Man muss es sich nochmal auf der Zunge zergehen lassen: Dort haben mehrere Horden von Männern Jagd (innerhalb weniger Stunden) auf offenbar mindestens 500 Frauen gemacht (300 weitere Menschen sind beraubt worden). In Deutschland ist Sexismus und Gewalt an der Tagesordnung, ja. Und sie geht durch alle Institutionen, durch alle Schichten usw., ja.

Aber so etwas in der Größenordnung passiert trotzdem nicht jeden Tag und – nach dem, was wir wissen – auch nicht jedes Jahr auf dem Oktoberfest und wenn doch … Ja, dann frage ich mich, warum RIO München dazu nicht eine große Kampagne macht, denn das wäre ein unglaublicher Skandal. Das Argument „Oktoberfest“ nun aber nur in sich ständig wiederholender Dauerschleife dazu zu benutzen, zu beweisen, dass die jetzige Empörung nicht echt ist, ist schon ein bisschen irritierend – zumindest für mich.

Einen sexistischen Großangriff muss man als das erkennen, was er ist, erstmal ohne wenn und aber. Auch und vor allem! wenn Rechte und Bourgeoisie versuchen, Antisexismus zu kapern. Da darf man doch erst Recht keinen Millimeter vom eigenen Antisexismus zurückweichen. Aber Bagatellisierung ist der erste Schritt dorthin…

Rote Grüße!
Eine Leserin

Antwort der Redaktion

Liebe Leserin,

vielen Dank für deine solidarische Kritik am Artikel unseres Autors Suphi Toprak. Tatsächlich liegt es uns nicht im Geringsten daran, die Geschehnisse von Köln in irgendeiner Form zu bagatellisieren. Es ist klar, dass derart massenhafte sexuelle Übergriffe, wie sie in Köln allem Anschein nach stattgefunden haben, nicht alltäglich sind – auch nicht bei anderen Großevents. Deshalb danken wir dir für den Hinweis, dass wir uns auf falsche Zahlen gestützt haben. Auch wenn das Oktoberfest und ähnliche Veranstaltungen einen Alltag normalisierter sexueller Gewalt darstellen, wollen wir nicht relativieren, was in Köln geschehen ist. Wir stimmen dir auch darin zu, dass es notwendig ist, den eigenen Antisexismus zu stärken, wenn rechte Sektoren versuchen, den Antisexismus für ihre Zwecke zu instrumentalisieren.

Mit dem erwähnten Artikel wollten wir jedoch eigentlich die Aufmerksamkeit auf einen Aspekt lenken, der bisher in der Debatte kaum vorkommt.
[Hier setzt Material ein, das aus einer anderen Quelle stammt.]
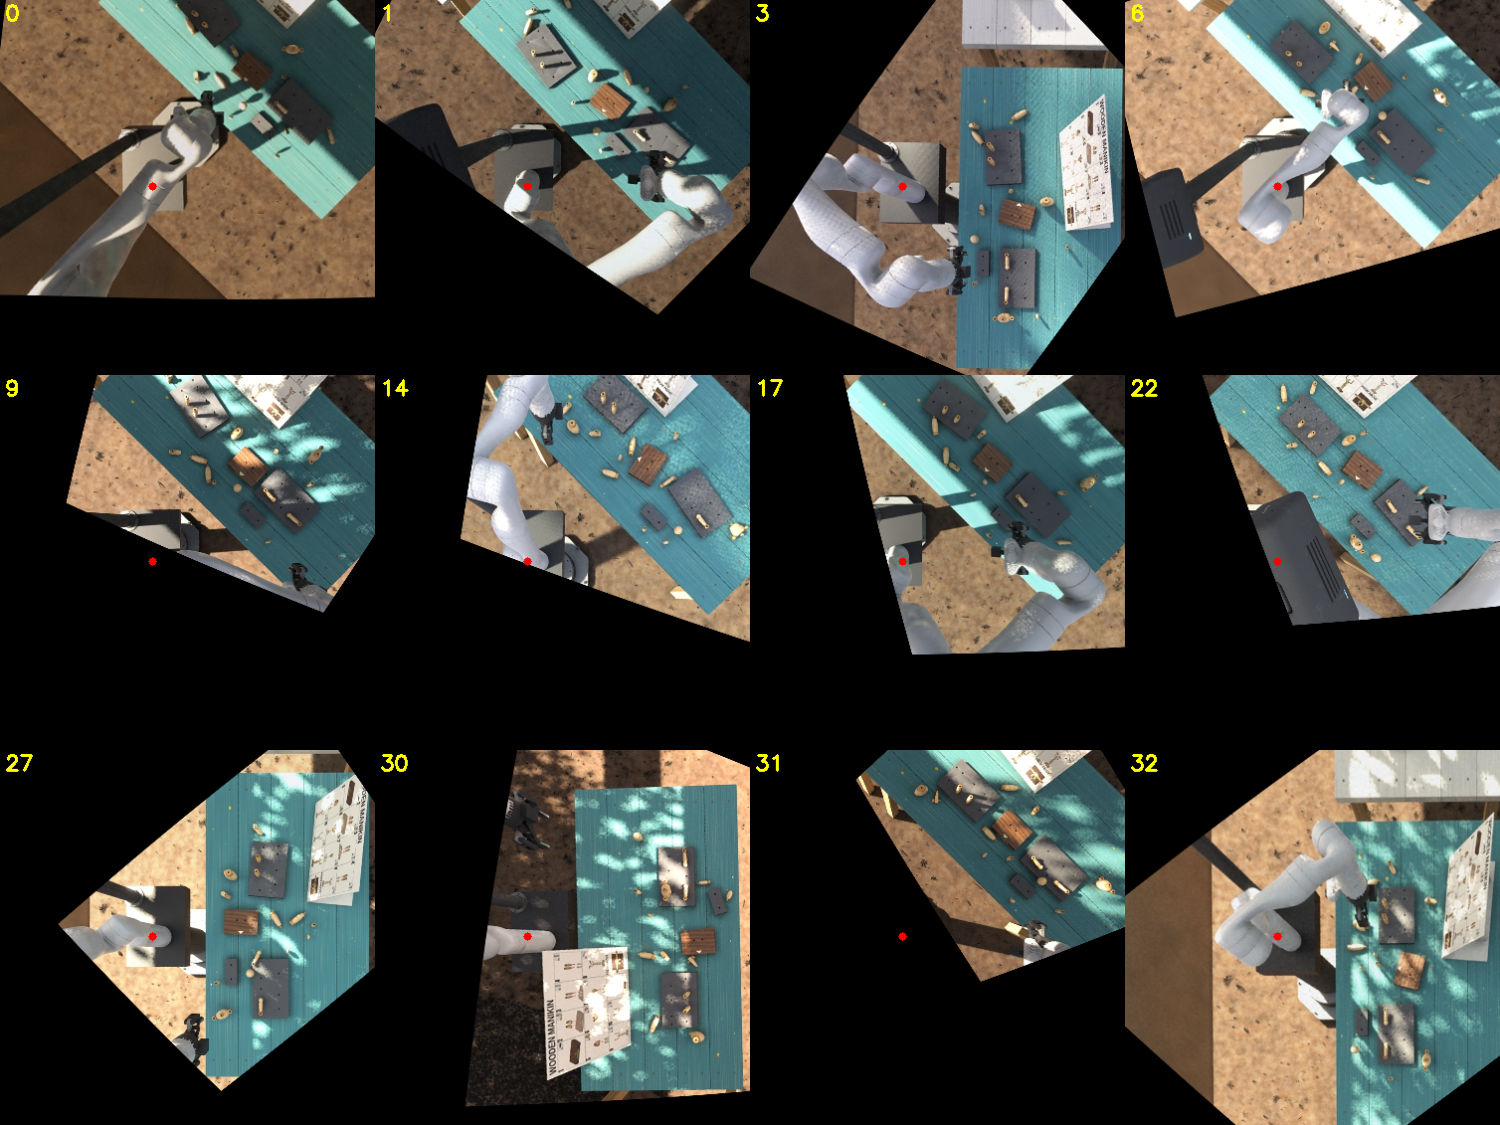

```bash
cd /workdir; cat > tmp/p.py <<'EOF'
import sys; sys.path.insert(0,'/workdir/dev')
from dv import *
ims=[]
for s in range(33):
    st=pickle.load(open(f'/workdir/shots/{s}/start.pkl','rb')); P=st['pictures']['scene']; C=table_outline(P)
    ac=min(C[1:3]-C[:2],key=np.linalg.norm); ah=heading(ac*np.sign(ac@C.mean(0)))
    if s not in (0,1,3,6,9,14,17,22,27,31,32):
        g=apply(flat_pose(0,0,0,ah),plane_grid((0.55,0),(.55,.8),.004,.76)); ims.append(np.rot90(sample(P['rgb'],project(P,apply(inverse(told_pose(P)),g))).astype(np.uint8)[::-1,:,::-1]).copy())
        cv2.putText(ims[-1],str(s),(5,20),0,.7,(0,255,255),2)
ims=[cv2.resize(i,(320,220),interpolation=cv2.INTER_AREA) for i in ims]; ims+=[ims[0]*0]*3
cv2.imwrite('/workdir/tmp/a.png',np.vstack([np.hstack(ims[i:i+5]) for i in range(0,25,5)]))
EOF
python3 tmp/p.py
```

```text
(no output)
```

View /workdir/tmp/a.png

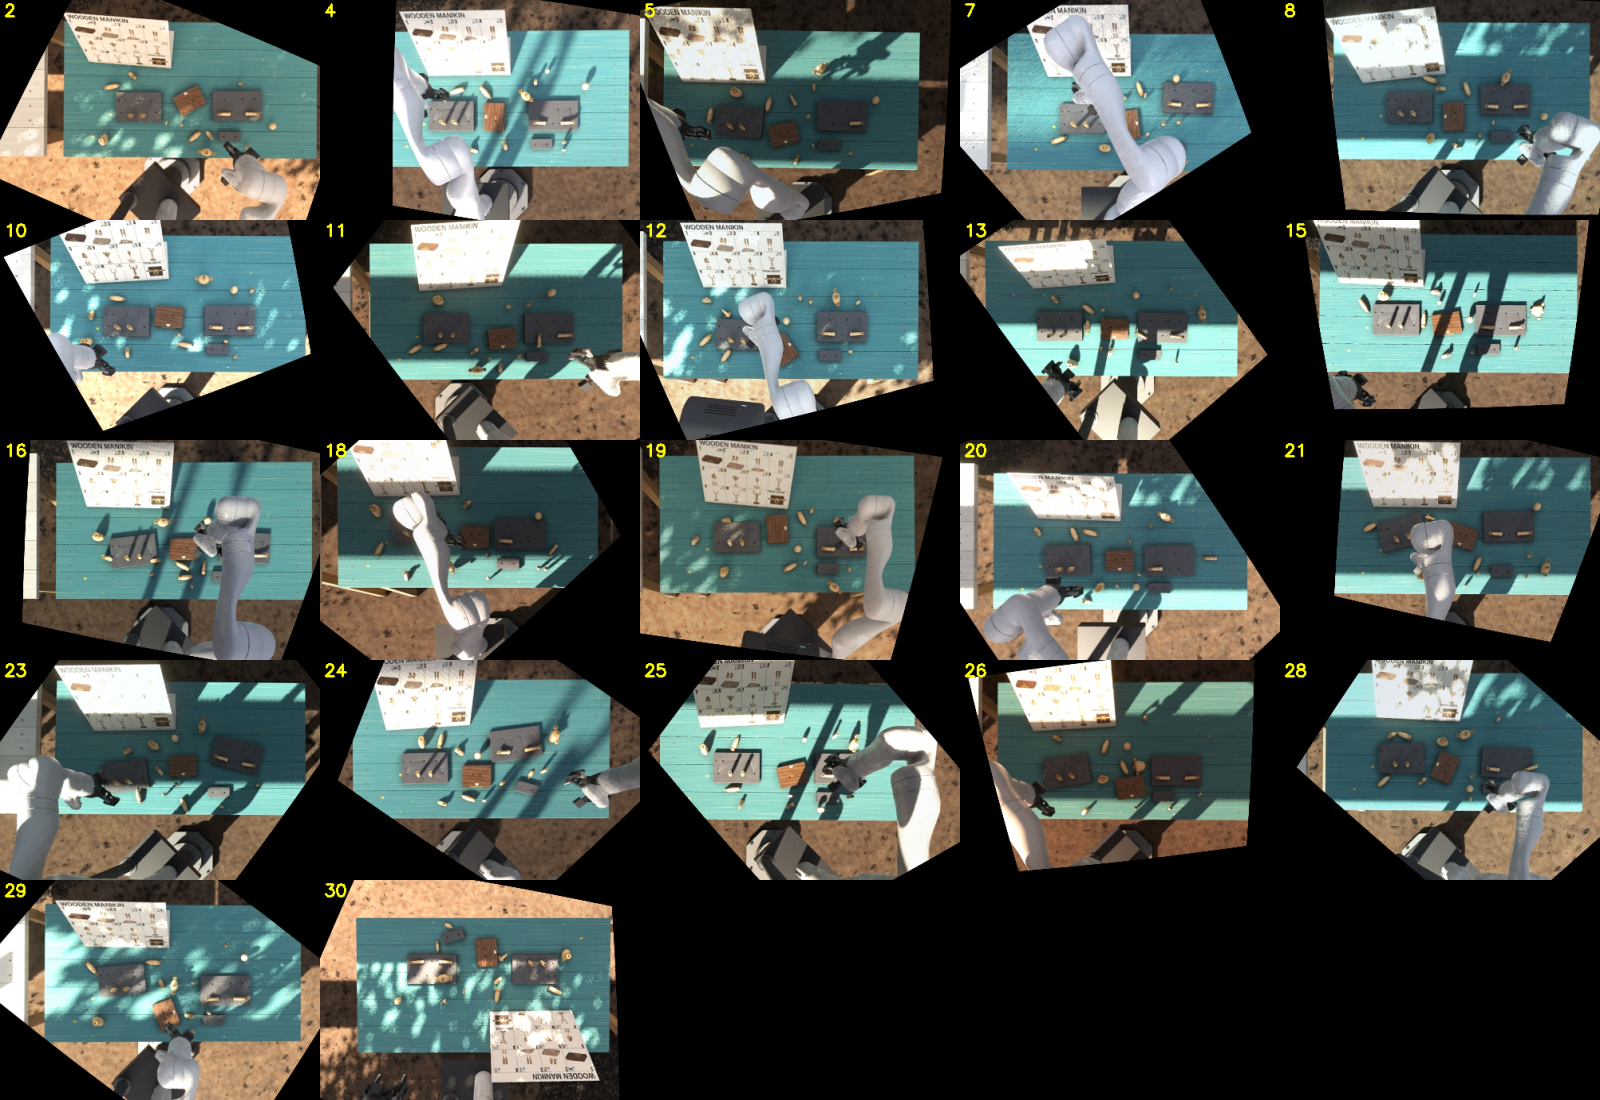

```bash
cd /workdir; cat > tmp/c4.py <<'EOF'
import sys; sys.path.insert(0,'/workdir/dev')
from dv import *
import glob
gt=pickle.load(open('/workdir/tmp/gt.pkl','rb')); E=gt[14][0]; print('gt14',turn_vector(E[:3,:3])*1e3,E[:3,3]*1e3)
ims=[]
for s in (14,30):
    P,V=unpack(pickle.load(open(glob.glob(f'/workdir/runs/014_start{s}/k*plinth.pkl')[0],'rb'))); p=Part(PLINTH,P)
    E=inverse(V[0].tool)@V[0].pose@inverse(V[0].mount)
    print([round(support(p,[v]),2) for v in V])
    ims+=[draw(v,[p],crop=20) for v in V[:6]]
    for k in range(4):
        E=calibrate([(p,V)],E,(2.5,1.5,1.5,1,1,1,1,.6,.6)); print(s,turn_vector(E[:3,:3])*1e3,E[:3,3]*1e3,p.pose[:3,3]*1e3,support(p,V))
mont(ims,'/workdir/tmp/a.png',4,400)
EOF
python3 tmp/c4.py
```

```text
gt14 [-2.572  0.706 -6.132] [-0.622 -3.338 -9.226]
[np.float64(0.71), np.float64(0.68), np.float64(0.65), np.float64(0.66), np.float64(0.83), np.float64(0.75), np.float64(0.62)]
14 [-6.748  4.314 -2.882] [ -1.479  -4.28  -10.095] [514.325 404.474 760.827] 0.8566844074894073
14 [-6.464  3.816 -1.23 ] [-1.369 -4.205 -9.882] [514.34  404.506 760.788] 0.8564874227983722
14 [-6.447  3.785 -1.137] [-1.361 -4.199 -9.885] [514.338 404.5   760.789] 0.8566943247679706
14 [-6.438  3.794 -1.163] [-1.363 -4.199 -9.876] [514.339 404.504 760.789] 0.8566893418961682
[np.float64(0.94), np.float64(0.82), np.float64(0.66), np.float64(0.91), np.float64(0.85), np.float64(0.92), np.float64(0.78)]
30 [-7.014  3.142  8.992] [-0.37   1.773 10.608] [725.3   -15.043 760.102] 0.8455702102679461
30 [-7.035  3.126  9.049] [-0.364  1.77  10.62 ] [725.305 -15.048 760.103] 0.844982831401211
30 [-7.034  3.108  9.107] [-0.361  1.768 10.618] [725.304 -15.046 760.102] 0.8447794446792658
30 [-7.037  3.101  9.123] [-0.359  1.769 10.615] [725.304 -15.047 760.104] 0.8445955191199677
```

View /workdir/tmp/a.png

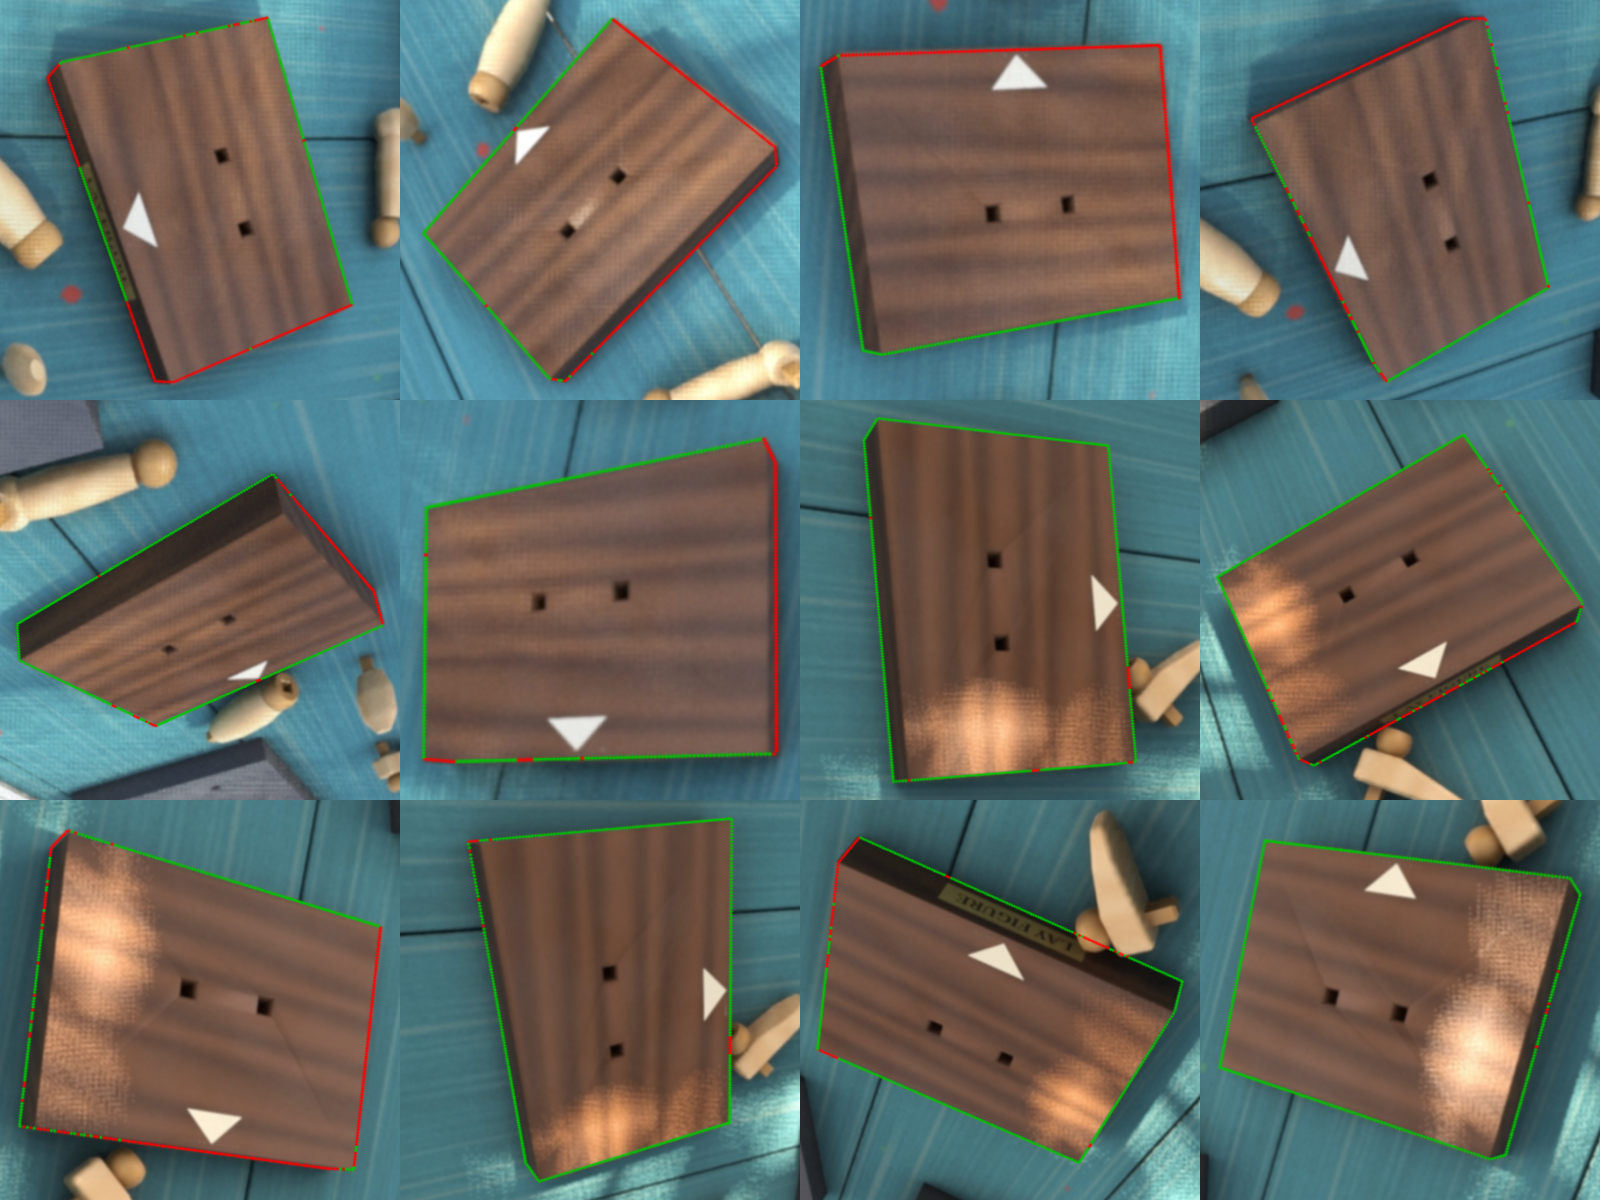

Nämlich, dass der antiarabische und antiafrikanische Rassismus, der nach Köln noch mehr Verbreitung gefunden hat, nicht nur funktional für die Angriffe auf Geflüchtete hierzulande ist – was schon schlimm genug ist. Stattdessen geht es noch viel weiter: Ähnlich wie schon nach dem 11. September 2001 und anderen ähnlichen Ereignissen, wird die „Zivilisiertheit“ des Westens gegenüber dem angeblich barbarischen „Osten“ dazu genutzt, um imperialistische Interventionen zu rechtfertigen. Es ist kein Zufall, dass beispielsweise Verteidigungsministerin von der Leyen gerade jetzt von einer Bundeswehr-Intervention in Libyen phantasiert.

Dadurch wird das Problem des Umgangs mit den Vorfällen in Köln nicht nur zu einer Frage des Antisexismus und des Antirassismus, sondern auch des Antiimperialismus. Es geht nicht allein darum, gleichzeitig die Rechte von Frauen und von Migrant*innen hierzulande zu verteidigen, sondern auch darum, dem bürgerlichen Diskurs entgegenzutreten, der militärische Interventionen „zum Wohl der Frauen“ rechtfertigt. Besonders deshalb, weil die westlichen Imperialismen gerade in den Regionen reaktionäre und frauenfeindliche Kräfte unterstützen, aus denen jetzt hunderttausende Geflüchtete nach Europa fliehen. Die Diskussion, die wir eröffnen möchten, ist, wie vor dem Hintergrund ein antiimperialistischer Feminismus aussehen kann. Wir freuen uns auf weitere Kommentare zum Thema.